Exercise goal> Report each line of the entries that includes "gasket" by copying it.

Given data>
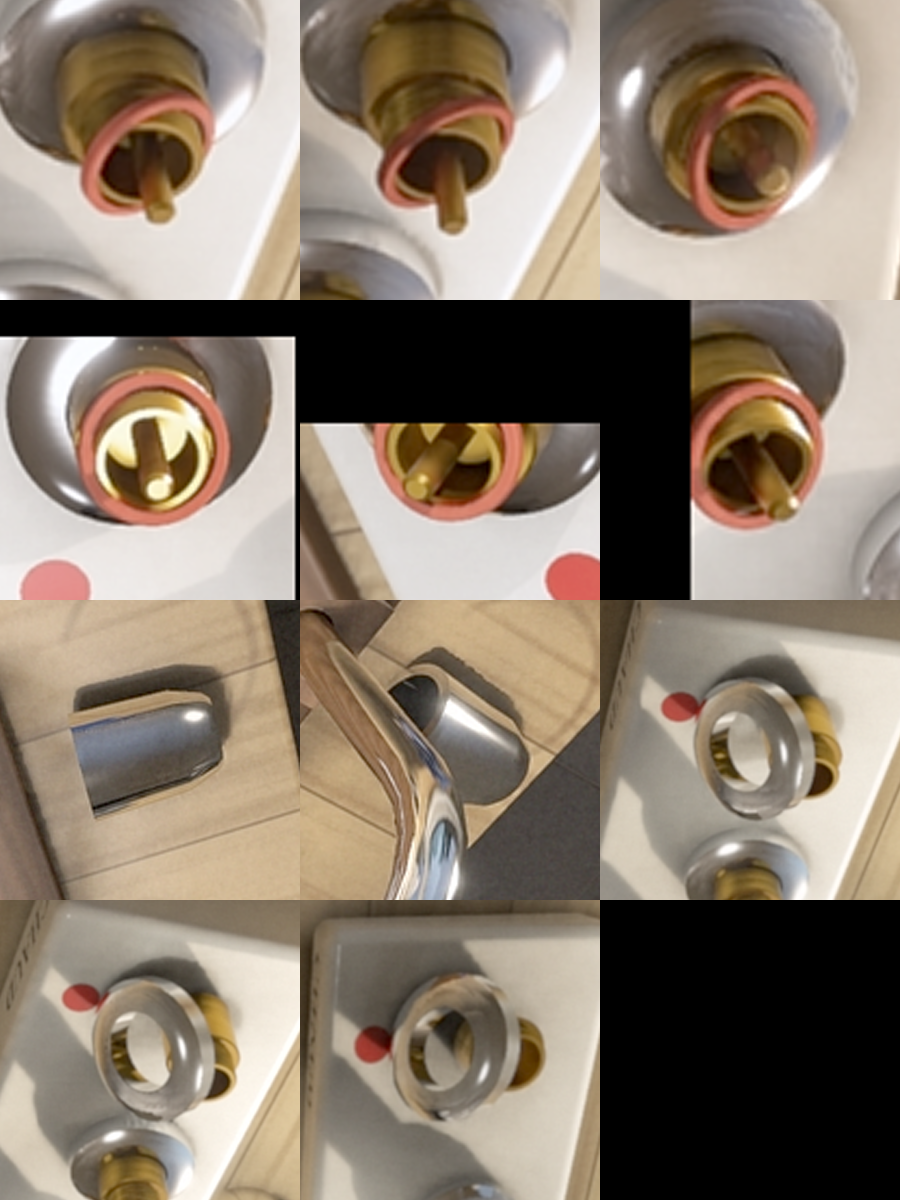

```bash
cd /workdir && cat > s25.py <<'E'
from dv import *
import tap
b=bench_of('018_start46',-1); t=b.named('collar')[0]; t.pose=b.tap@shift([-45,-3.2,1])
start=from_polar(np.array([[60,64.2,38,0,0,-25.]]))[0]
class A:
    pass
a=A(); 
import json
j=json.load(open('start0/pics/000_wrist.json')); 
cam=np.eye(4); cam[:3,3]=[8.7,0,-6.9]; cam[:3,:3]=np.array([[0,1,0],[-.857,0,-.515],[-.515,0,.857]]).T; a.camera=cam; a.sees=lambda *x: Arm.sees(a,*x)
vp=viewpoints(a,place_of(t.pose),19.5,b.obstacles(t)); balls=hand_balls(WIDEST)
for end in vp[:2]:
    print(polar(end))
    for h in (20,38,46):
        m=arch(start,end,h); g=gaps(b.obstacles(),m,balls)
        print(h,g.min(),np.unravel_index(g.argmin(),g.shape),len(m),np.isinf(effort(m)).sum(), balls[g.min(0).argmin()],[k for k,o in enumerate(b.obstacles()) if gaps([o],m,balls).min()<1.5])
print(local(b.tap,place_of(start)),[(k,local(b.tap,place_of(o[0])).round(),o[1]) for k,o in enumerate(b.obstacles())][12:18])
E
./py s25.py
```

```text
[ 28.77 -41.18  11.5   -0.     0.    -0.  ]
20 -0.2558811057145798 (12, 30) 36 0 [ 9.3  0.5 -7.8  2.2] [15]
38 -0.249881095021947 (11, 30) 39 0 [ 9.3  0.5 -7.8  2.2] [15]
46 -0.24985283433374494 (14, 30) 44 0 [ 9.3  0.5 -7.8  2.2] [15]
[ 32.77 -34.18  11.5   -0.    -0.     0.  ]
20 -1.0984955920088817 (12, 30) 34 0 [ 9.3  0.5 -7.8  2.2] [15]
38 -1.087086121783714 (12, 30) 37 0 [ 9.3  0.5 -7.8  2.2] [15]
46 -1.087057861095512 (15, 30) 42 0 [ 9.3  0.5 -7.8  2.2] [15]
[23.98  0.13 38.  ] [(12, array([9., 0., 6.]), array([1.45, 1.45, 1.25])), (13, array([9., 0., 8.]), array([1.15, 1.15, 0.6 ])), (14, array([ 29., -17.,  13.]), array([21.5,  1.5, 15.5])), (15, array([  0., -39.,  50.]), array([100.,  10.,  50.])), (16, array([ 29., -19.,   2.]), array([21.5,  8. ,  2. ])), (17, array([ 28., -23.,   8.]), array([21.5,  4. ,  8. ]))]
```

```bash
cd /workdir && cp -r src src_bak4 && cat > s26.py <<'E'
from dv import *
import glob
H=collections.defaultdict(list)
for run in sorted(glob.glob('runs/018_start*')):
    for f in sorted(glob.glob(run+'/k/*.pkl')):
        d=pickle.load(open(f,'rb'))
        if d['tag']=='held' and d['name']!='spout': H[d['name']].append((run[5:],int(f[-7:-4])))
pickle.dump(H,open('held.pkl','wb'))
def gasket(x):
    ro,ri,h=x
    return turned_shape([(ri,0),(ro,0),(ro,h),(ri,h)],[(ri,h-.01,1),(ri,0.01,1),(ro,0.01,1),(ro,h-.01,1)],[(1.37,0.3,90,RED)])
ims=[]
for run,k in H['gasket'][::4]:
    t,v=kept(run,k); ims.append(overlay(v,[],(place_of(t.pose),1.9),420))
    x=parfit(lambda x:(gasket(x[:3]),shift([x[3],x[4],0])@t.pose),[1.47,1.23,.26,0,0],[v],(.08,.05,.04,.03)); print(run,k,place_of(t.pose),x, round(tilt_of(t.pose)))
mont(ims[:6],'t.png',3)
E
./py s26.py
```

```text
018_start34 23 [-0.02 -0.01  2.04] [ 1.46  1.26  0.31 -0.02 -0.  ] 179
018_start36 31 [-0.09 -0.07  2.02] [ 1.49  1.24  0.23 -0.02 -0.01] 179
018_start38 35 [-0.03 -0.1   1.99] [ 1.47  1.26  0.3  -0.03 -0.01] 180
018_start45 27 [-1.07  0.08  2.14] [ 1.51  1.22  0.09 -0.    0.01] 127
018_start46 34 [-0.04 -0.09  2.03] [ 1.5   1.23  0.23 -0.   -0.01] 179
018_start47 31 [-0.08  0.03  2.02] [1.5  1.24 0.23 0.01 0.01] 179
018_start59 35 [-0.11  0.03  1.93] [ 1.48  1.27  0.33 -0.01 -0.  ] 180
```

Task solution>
def gasket(x):
for run,k in H['gasket'][::4]:
    x=parfit(lambda x:(gasket(x[:3]),shift([x[3],x[4],0])@t.pose),[1.47,1.23,.26,0,0],[v],(.08,.05,.04,.03)); print(run,k,place_of(t.pose),x, round(tilt_of(t.pose)))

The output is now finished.